SHS girls win second place at U of C Technovation Challenge
Dr. Mea Wang(left to right), Kaila Estall, Emma Ewashen, Katie Doak, Rachel Huhn, and Dr. Leslie Rigg. The SHS students came in second at Technovation challenge.
WalkAble is a cellphone application created by four female computer science students at Strathmore High School. Together after over four months of hard work, designing, creating, marketing, and consulting with business mentors, Katie Doak, Kaila Estall, Emma Ewashen and Rachel Huhn attended the University of Calgary’s regional competition called Technovation.
The students, who are taught by Strathmore High School Computer Science instructor Ed Eberts, took home second place for their app.
“I heard about this program from a professional association,” said Eberts.
He explained that the Technovation Challenge is to help encourage girls in junior and senior high to take part in the information technology field.
“It’s not just about coding, it’s also about business because the project that they had to do was develop an app, but also they had to market it, and create a business around it,” he said.
“If you have an app, that’s just one part of the puzzle you actually have to market it, and come up with a name and a logo too,” he said.
The 2017 Technovation challenge is meant to help spark innovation in the field of information technology for young women.
Eberts explained that the local girls faced a challenge right from the beginning as they are located in Strathmore and the challenge is in Calgary.
The team was matched with mentors from the business community in October and from there in January they had their first meeting at the University of Calgary.
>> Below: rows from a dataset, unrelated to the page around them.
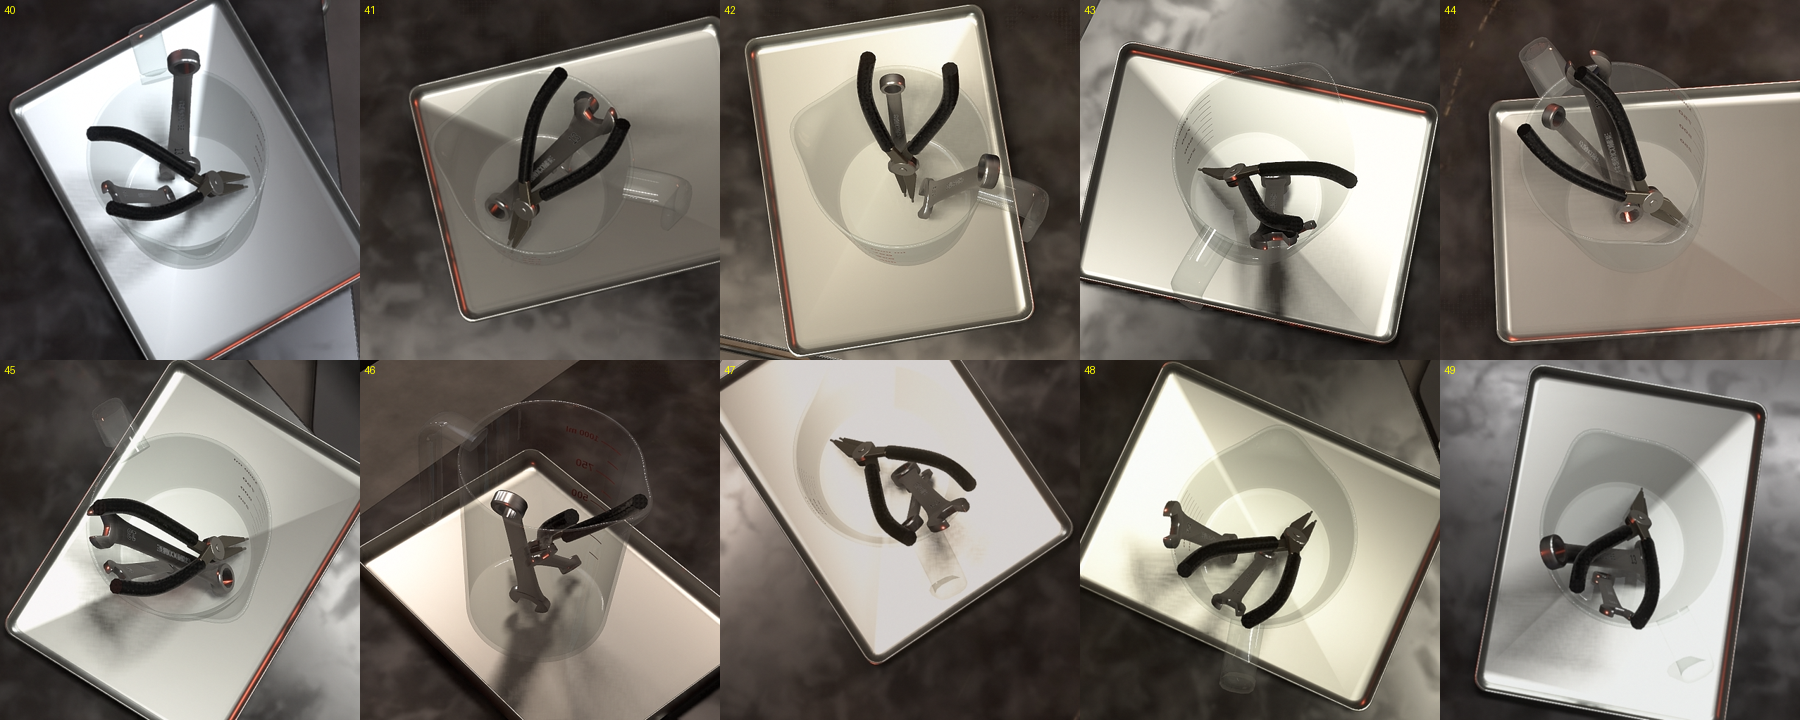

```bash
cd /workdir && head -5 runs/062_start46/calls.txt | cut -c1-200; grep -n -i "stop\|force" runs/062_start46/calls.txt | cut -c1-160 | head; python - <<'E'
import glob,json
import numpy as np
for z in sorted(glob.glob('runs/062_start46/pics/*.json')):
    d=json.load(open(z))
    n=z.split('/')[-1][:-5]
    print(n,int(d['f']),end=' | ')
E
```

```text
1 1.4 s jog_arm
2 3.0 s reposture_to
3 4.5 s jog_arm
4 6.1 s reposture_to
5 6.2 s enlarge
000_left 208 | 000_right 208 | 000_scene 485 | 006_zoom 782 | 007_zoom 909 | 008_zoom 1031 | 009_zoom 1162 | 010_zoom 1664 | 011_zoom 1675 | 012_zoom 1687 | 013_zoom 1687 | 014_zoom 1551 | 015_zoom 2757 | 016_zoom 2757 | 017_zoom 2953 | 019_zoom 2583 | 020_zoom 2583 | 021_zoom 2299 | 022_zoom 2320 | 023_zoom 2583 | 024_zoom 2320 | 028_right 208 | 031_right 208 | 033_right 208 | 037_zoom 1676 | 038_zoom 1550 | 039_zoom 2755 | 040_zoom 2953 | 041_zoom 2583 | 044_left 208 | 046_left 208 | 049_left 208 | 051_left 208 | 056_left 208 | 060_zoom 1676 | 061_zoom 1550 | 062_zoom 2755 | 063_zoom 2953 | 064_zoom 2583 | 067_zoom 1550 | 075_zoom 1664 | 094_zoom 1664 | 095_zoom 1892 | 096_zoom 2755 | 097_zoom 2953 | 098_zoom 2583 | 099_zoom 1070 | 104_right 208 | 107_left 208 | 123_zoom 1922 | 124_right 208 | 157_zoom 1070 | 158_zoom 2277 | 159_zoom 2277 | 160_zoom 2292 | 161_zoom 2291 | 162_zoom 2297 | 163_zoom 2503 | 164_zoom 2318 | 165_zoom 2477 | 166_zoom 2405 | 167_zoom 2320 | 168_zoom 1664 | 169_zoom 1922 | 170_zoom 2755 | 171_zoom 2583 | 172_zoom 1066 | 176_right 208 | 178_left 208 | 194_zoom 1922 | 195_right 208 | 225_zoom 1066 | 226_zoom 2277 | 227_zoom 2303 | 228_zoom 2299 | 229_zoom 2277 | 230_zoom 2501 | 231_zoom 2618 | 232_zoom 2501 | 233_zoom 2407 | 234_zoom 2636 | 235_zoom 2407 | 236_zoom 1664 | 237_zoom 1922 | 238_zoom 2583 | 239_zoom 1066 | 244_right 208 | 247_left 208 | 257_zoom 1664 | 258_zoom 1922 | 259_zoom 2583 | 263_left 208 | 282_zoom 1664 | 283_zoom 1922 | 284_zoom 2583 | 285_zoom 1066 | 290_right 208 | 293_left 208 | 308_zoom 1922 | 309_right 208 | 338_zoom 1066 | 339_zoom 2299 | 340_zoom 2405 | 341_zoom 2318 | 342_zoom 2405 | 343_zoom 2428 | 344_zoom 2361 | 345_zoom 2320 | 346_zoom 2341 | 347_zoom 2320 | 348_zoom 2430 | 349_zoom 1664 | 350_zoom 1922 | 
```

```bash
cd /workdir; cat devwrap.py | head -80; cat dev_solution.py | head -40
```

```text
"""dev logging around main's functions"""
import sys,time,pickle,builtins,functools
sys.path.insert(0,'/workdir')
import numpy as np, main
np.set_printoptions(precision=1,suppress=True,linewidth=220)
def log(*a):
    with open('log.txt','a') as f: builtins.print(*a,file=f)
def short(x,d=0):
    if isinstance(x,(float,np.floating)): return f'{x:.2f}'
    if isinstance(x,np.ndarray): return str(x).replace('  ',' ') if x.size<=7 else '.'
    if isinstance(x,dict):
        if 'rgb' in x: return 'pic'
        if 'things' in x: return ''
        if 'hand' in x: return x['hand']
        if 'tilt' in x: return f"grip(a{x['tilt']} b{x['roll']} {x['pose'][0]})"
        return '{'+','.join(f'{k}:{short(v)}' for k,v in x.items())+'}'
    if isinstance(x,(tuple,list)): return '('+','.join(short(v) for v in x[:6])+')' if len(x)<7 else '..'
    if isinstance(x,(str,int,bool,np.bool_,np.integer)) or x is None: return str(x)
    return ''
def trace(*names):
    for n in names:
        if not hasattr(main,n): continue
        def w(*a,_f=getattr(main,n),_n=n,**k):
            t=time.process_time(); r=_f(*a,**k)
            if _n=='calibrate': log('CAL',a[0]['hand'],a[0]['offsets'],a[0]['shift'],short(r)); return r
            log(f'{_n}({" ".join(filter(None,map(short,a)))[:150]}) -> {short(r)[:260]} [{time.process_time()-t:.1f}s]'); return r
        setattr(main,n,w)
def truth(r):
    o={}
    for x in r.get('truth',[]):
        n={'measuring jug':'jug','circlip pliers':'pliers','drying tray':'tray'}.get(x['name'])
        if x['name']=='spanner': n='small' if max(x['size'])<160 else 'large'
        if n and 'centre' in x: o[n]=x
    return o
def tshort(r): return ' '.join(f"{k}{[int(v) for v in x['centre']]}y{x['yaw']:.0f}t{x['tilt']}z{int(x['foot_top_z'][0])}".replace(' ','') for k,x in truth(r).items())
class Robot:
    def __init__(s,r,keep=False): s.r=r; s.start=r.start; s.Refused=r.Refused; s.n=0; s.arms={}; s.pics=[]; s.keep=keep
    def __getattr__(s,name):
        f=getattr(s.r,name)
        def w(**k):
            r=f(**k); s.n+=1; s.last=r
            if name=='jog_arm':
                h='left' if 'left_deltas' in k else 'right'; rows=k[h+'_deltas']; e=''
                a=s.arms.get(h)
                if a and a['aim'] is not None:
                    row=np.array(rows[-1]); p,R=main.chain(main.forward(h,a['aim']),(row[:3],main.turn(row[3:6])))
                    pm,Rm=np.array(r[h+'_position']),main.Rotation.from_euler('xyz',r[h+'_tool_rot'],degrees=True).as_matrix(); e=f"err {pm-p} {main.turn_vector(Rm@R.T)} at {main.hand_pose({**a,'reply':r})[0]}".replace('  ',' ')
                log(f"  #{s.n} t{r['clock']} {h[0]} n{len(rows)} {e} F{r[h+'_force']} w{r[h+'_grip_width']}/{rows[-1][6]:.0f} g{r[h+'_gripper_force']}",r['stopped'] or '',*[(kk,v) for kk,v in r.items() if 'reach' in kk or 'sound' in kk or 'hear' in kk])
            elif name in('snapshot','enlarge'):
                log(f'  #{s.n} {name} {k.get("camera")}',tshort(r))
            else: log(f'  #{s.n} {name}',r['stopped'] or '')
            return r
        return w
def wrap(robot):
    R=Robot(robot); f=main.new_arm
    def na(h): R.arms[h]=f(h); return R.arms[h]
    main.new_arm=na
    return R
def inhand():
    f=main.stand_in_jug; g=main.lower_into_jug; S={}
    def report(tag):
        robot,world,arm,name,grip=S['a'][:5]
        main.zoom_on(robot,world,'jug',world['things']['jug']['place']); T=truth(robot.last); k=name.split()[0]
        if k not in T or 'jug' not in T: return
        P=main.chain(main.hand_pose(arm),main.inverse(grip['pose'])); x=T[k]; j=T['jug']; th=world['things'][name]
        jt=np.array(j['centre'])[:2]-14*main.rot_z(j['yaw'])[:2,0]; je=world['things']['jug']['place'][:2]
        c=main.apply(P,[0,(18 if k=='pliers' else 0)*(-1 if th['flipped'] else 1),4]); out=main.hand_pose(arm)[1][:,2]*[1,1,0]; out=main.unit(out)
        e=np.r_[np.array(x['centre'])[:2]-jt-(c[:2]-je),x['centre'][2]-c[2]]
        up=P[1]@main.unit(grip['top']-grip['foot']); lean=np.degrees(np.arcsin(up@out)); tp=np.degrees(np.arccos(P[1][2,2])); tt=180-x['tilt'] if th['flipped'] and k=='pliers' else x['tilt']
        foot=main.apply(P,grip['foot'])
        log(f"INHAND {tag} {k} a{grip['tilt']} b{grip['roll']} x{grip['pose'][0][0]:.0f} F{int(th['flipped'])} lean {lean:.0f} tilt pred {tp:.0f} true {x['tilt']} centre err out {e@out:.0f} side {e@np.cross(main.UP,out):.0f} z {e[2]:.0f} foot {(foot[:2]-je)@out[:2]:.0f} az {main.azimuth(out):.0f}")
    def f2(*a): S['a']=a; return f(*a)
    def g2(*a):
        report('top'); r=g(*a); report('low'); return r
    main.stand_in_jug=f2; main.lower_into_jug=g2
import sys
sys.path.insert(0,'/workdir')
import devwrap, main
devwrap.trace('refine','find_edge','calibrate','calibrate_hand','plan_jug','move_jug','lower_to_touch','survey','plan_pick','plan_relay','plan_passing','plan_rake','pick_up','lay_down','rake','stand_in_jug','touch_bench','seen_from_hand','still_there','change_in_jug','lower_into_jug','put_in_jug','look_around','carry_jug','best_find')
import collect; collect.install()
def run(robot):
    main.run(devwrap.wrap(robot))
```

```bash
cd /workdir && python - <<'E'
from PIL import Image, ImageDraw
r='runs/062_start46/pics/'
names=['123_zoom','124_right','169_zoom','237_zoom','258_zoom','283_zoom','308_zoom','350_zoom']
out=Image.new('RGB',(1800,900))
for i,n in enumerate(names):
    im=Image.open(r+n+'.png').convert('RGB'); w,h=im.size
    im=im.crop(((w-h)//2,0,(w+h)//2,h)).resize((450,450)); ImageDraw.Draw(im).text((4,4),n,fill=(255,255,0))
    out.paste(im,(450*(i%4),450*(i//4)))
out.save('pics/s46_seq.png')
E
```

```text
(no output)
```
Because of their location, the team held several Skype, or Google hangout meetings over the Internet with their mentors each week and every other Saturday mentors would travel to Strathmore High School to meet with the group for several hours. This was made particularly difficult with the frigid weather over winter.
“We had our final pitch even on Saturday the 13th but we have been working on our app for four months,” explained Grade 11 student Katie Doak.
“I had experience in coding before, but the business aspect of it, that was brand new for every single one of us, so it was a learning curve right there,” she said.
“It was really fun, I’ve never used App Inventor before, which was the platform we used to code it, so it was a lot of new learning curves for me, but I found it pretty easy it was really fun learning how it worked,” said Emma Ewashen.
Each of the members of the team had their own responsibilities. Huhn was the main writer and graphic designer for the logo. Doak was the lead programmer and coder, Ewashen created the user interface and designed the look of the app’s features and Estall worked on the business plan, financials and marketing.
“We had three business mentors and one technical mentor, which was for the coding and they all were there helping us, they also came to the school and worked for hours and every other Saturday,” said Doak.
“The app is aimed for the protection of women and them walking safe,” said Doak.
“When you feel if someone is following you, you can click the button which will contact your contacts that you put in, or you can click a different button and it will contact 911,” she said.
In the future the team plans to look into placing tracking software in the app, so that police can come find the owner of the cellphone should they be missing.
In terms of feedback, Ewashen explained that during the event there was a setup where students had trifolds with displays of each app. The judges were able to move from one display to the next and ask questions.
“Each team had a big trifold board and a table setup around the hall and the mentors went around and the judges looked at it and asked questions,” she said.
It is unclear what the future holds for each of the students. Doak hopes to enter the computer science field as she enjoys working with computers and programming, especially the programming language Java is an interest of hers.
“My favourite one is Java because you have to type everything out yourself, I like the memorizing of it and actually,” she said. As for Ewashen, she’s not too sure if she will study computer science at a post-secondary level.
“I think going into computer science would be really fun, but I’m not sure exactly what aspect of it,” she said.
The Technovation challenge is a international initiative created to engage women in the field of technology.
During the University of Calgary regional challenge, teams are matched with business mentors over a 12-week period. Over that time they create an app and pitch their app to a Dragon’s Den-type panel.
In July, the top teams will be invited to the San Francisco Bay area present their pitches at the Technovation international event.